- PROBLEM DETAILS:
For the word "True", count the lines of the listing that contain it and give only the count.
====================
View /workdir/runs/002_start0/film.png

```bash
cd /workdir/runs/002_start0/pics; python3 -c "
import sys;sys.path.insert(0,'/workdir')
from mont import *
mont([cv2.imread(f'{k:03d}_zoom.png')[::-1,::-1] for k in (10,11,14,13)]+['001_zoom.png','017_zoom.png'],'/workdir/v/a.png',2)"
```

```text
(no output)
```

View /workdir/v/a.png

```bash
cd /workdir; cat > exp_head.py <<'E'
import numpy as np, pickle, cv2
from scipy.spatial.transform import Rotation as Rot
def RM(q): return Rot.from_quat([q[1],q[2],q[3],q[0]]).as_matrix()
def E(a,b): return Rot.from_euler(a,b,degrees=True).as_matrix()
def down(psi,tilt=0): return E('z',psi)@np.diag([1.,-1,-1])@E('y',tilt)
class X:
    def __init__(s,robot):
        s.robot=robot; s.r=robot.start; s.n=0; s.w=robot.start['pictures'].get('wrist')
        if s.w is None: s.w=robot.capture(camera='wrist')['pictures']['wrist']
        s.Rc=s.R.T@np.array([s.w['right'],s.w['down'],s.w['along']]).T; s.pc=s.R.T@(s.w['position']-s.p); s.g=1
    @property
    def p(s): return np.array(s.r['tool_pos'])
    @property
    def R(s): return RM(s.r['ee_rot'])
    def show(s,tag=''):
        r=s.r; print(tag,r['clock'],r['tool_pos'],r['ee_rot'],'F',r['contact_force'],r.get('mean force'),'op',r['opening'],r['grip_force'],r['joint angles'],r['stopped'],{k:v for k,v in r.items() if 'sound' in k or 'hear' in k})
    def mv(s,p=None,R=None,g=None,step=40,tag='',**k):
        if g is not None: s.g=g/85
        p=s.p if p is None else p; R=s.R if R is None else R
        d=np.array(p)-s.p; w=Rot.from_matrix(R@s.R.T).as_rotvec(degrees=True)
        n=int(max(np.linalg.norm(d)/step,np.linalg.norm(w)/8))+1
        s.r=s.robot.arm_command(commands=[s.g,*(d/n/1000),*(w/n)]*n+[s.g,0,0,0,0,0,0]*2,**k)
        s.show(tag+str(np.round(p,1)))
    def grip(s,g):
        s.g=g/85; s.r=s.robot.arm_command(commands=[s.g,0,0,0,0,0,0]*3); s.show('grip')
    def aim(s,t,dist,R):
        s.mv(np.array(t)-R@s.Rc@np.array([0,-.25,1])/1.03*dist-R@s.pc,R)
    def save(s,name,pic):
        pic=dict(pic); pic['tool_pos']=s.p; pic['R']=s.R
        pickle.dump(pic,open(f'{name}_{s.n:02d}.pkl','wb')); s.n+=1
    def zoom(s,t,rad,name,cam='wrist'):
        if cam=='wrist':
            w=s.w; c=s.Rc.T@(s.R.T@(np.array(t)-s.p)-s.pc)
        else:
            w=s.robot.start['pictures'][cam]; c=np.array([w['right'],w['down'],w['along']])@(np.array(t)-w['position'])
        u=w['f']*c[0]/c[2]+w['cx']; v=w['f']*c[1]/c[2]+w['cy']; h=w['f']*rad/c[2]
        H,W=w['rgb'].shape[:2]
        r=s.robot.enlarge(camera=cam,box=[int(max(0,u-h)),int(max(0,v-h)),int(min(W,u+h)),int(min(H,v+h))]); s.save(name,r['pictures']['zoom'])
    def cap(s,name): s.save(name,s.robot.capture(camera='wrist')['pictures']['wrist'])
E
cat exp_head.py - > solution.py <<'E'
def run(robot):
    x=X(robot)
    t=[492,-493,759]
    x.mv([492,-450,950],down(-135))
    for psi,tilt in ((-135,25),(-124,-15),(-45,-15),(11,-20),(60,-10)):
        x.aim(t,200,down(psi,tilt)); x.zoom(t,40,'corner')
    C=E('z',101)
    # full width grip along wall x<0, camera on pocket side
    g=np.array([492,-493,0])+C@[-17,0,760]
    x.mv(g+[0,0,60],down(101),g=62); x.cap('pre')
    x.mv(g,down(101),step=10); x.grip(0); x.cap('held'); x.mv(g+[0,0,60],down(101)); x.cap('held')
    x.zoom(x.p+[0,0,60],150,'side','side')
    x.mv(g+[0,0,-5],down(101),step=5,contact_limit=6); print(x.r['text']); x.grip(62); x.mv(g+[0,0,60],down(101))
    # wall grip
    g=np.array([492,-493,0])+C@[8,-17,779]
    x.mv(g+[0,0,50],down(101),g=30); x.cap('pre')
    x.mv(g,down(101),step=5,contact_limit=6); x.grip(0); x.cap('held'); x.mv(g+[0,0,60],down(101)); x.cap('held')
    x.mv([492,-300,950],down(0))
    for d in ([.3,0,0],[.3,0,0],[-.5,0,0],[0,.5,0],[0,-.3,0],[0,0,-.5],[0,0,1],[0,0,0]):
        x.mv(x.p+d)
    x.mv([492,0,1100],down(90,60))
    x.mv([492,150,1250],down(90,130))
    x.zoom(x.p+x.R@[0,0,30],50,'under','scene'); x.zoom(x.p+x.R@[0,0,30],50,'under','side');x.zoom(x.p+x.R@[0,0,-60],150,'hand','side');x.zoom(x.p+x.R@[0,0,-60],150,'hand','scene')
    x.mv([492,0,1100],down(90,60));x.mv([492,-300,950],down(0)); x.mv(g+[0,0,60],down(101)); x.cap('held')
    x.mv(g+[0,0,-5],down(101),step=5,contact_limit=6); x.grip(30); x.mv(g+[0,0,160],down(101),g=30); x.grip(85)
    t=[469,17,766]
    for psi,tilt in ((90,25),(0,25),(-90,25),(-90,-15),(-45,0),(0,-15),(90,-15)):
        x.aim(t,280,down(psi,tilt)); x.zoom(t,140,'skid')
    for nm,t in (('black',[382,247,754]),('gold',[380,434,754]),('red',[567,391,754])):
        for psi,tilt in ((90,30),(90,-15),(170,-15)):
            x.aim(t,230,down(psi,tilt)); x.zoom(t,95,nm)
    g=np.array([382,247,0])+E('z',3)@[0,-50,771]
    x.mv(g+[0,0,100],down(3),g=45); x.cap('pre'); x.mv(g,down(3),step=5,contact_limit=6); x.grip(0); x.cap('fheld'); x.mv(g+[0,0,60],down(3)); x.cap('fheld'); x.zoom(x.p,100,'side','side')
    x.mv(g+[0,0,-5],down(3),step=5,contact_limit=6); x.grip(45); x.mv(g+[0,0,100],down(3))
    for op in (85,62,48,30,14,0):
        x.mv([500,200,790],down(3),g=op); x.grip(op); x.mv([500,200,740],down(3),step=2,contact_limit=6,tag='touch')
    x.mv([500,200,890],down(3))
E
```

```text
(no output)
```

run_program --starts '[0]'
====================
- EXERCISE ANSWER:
2